Joëlle Sicamois est la présidente de la Fondation pour l’Enfance. Selon son dernier baromètre sur les violences éducatives ordinaires (VEO), 81% des parents utilisent encore ces formes de violences. Pourtant, près de huit Français sur dix affirment savoir ce qu’elles sont (79%, en hausse de 7 points par rapport à 2022), et près de la moitié déclarent en connaître précisément les contours (46%, +8 points). Pour rappel, sont considérées comme violences éducatives ordinaires les gifles, les fessées, les cris ou les humiliations que les parents ou éducateurs utilisent pour corriger ou contrôler les enfants. Elles sont interdites par la loi du 10 juillet 2019.
AirZen Radio. Pouvez-vous nous donner un aperçu des résultats de ce baromètre ?

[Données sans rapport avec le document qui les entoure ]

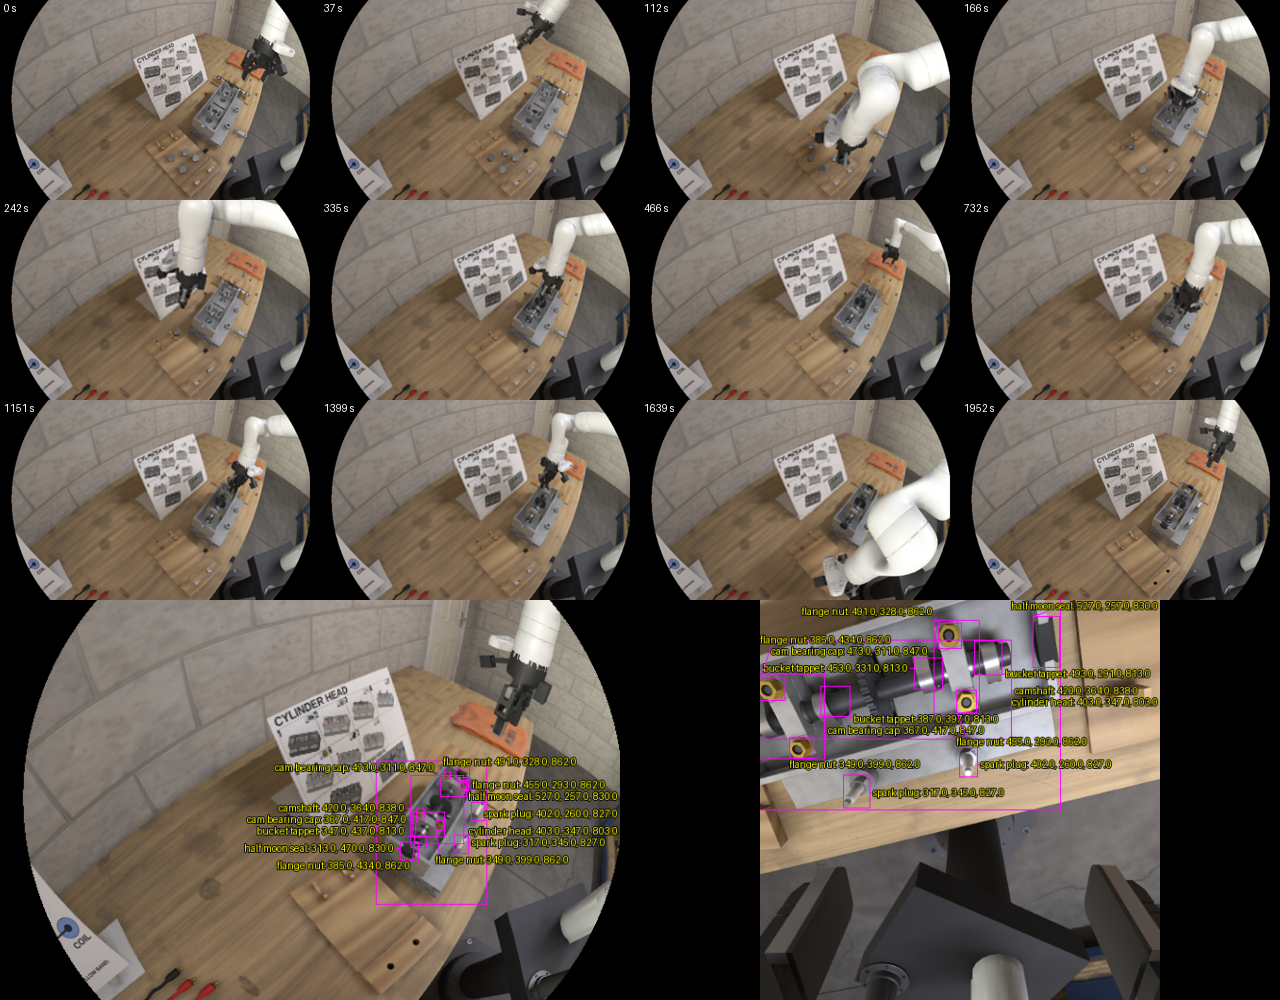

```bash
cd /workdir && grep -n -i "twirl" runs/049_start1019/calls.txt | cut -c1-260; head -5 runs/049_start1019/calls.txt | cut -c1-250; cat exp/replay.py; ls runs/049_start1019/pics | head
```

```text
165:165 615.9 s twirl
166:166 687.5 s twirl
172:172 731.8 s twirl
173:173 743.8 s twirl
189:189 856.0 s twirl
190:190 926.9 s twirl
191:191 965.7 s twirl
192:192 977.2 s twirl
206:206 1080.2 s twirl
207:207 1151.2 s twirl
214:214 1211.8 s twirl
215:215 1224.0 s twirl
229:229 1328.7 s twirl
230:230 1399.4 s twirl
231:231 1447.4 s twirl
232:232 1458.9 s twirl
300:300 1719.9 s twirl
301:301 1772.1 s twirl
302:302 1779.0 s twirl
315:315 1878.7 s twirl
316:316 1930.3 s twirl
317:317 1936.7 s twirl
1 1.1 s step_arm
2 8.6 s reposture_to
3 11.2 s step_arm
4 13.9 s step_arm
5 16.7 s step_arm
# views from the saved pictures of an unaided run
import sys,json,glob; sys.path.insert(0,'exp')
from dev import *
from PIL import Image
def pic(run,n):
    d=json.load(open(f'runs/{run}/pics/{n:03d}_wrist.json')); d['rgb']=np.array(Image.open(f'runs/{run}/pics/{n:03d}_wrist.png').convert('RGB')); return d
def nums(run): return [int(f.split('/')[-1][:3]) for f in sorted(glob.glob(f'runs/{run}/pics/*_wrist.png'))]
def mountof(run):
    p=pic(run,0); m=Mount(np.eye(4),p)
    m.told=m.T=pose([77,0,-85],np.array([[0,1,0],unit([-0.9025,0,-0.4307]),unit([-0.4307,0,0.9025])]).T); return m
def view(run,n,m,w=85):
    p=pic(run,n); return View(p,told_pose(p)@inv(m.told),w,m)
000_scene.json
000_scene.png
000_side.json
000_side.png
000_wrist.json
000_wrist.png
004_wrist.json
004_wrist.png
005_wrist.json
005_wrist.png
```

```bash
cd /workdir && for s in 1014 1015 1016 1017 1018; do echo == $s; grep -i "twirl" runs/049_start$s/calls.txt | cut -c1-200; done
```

Joëlle Sicamois. Ce baromètre, qui est une seconde édition, révèle des éléments positifs. La connaissance des violences éducatives ordinaires a progressé chez les parents. Leur compréhension de ces violences s’est améliorée, tout comme leur connaissance de la loi de juillet 2019. En revanche, ce qui nous préoccupe beaucoup, c’est que les usages des violences éducatives ordinaires ont stagné. Nous observons même une tendance à la hausse. Cela nous questionne énormément. Nous constatons une meilleure notoriété et une meilleure connaissance, mais les parents persistent.
Pourquoi ?
Il y a un élément qui nous donne un début d’explication. En effet, 60 % des parents considèrent que cela concerne la cellule familiale et que l’État ne doit pas interférer. Cette opinion est en hausse. Cela signifie : laissez-nous tranquilles, nous gérons nos enfants comme nous le souhaitons, cela ne regarde personne. Alors que si, cela regarde tout le monde. La façon dont les enfants sont traités concerne toute la société.
Comment expliquer la contradiction entre la conscience du problème et sa persistance ?
Déjà, nous disons que, certes, les parents disent qu’ils connaissent, il y a une progression de la connaissance, mais nous ne sommes pas certains qu’elle soit si fine. Ils pensent connaître, mais sans véritablement savoir. Ensuite, ce qui compte, c’est d’amener les parents à comprendre les impacts de ces usages. Répétés, ils affectent le développement de l’enfant, ses capacités d’interaction, sa confiance et son estime de soi. Comprendre ces impacts est crucial pour la réussite en société.
Comment nous améliorer ?
Dès la grossesse, il faudrait expliquer aux parents les besoins fondamentaux de l’enfant pour bien grandir. Aujourd’hui, les parents deviennent parents et sont laissés seuls. Il ne s’agit pas de dire aux parents que faire, mais de leur donner des clés de lecture. D’ailleurs, un tiers des parents aimeraient bénéficier d’ateliers de soutien à la parentalité.
Il y a aussi une question de volonté et d’organisation. Dans certains pays du Nord, dès la sortie de la maternité, des groupes de parole sont organisés pour les parents du même quartier. C’est un soutien énorme et peu coûteux. En France, nous avons des PMI et des maisons des 1000 premiers jours, qui sont essentielles. Donnons-leur les moyens d’accompagner et d’aider les parents.
Ensuite, il faut que notre société considère que c’est collectivement qu’on y arrivera. Le dialogue doit se renforcer entre parents, enseignants, professeurs dans les centres de loisirs et clubs sportifs. Tout le monde doit se sentir responsable des enfants qui gravitent autour de nous.